Friday, August 23, 2013

Syria and the Secrets of Diplomacy

A wise man can learn more from a foolish question than a fool can learn from a wise answer - Bruce Lee

Over a year ago, I wrote about the toothlessness of the United Nations and many of its members as the travesty in Syria continued to unfold at that time.  My original musing is here - Syria and the Elephant in the Room.

In that musing, I compared the UN to Facebook:

The UN and Facebook – Similar Models

This is why the UN reminds me of how more than 90% of people use Facebook.

There’s a lot of talk and idea exchange.

Heated words or words of praise flow freely between “friends”.

But in the end, little of any real value is accomplished.

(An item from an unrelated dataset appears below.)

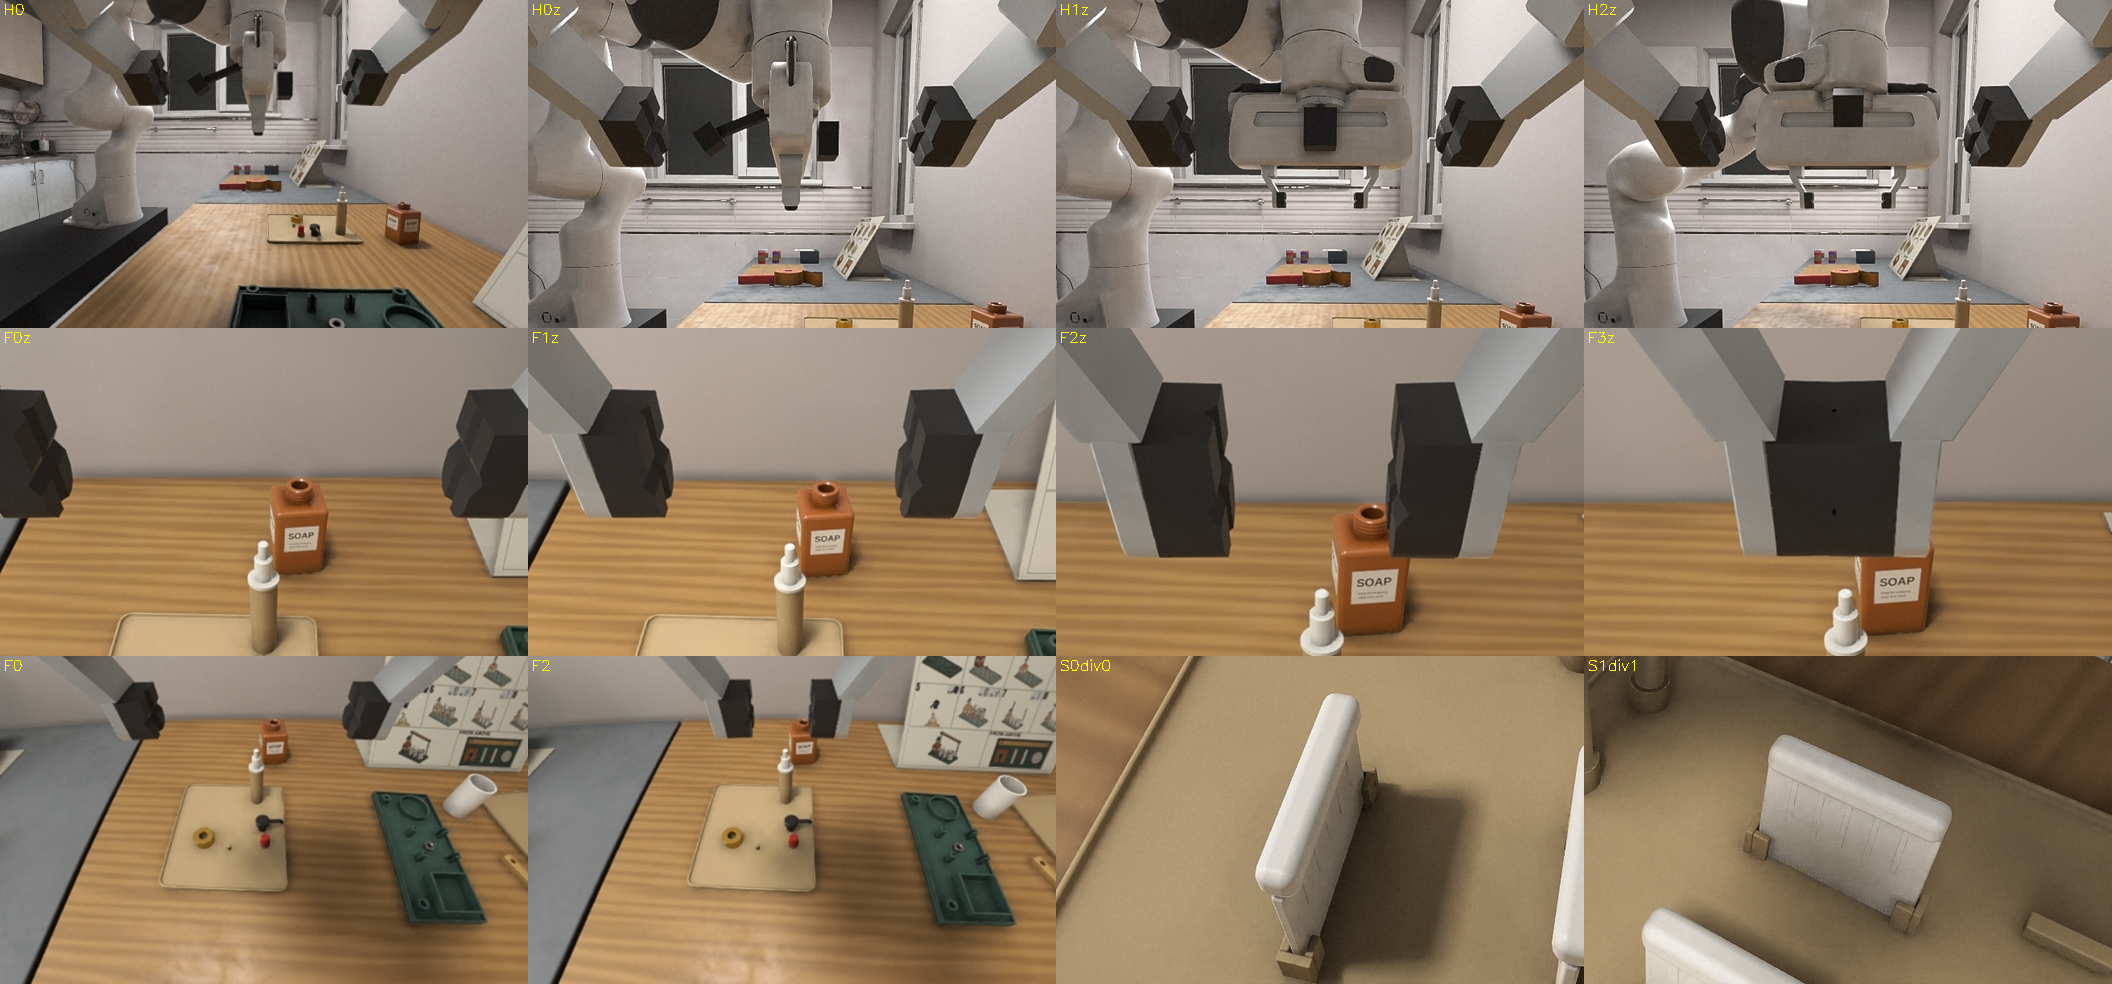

In August of 2012, the UN was expressing concern that "”Syria was being ripped apart” as described here.

President Obama has warned Syria repeatedly as described in this Slate article.

And now the President is indicating that the situation in Syria is upgraded to a “grave concern”.

So now that we are in a situation where there are more than 1 million Syrian children refugees and over 100,000 civil war deaths (according to the UN), does the situation assessment “grave concern” mean that we will see action soon or does it mean that we still need to progress through the conditions of:

- very grave concern

- extremely troublesome but inconvenient right now

- tremendously worrisome situation

- appalling tragedy

- super duper disgusting tragedy

- outrageous crimes against humanity

Or will our outrage get redirected when something more convenient, useful or valuable pops up in the meantime?

It’s difficult to say, especially when it is difficult to see what motivates our diplomats.  During an emergency session of the UN Security Council this week, US Ambassador to the UN Samantha Power didn’t even bother attending because she had a personal trip to make.  The funny thing was that she was one of the people who was insisting that the UN take stronger action regarding Syria.

When we steamrolled over Iraq, one of the reasons we gave (besides the weapons of mass destruction debacle) was that we were allegedly freeing the citizens from a tyrannical dictator.

While we have such a situation in Syria, the world continues to do nothing but express “grave concern” as the years go by.

Which means to me that either we are not asking the right questions or no one is smart enough, inspired enough or has motivation enough to be bothered answering them.

Yes, I understand the complexities of competing international objectives, with the Russians selling weapons to the Syrians and all of that stuff.

I get it.

But as usual, it boils down to the alchemic science of diplomacy.

Ahhhh the art of diplomacy.

It is always serving a master and moving towards an end goal.

It’s too bad that the nature of the master and the end goals are not apparent to or seemingly in the interests of the planet whom the diplomats claim to be serving.

In service and servanthood,

Harry

Addendum

Do you want to know why nothing is happening in regards to Syria?  I believe the answer becomes clear when one considers what I described when I wrote Solving Puzzles–Follow the Breadcrumbs and Asking Questions That Get Answered.

Addendum – August 27, 2013

I’m not certain that the current US strategy, a military strike against Syria by Thursday, is the right one.  This is especially true given that at the time of this post, it had not been confirmed that gas had even been used and if it has been used, which side used it.

Whenever strategic action is taken, there always has to be a “and now what?” which follows each step – and the answer should be known before the step is taken.

So if, despite Russian / Chinese protests, the US strikes Syria with cruise missiles, we still come to that very question, regardless of whether the Syrian regime is toppled or not.

The question of “and now what?” will still need to be answered.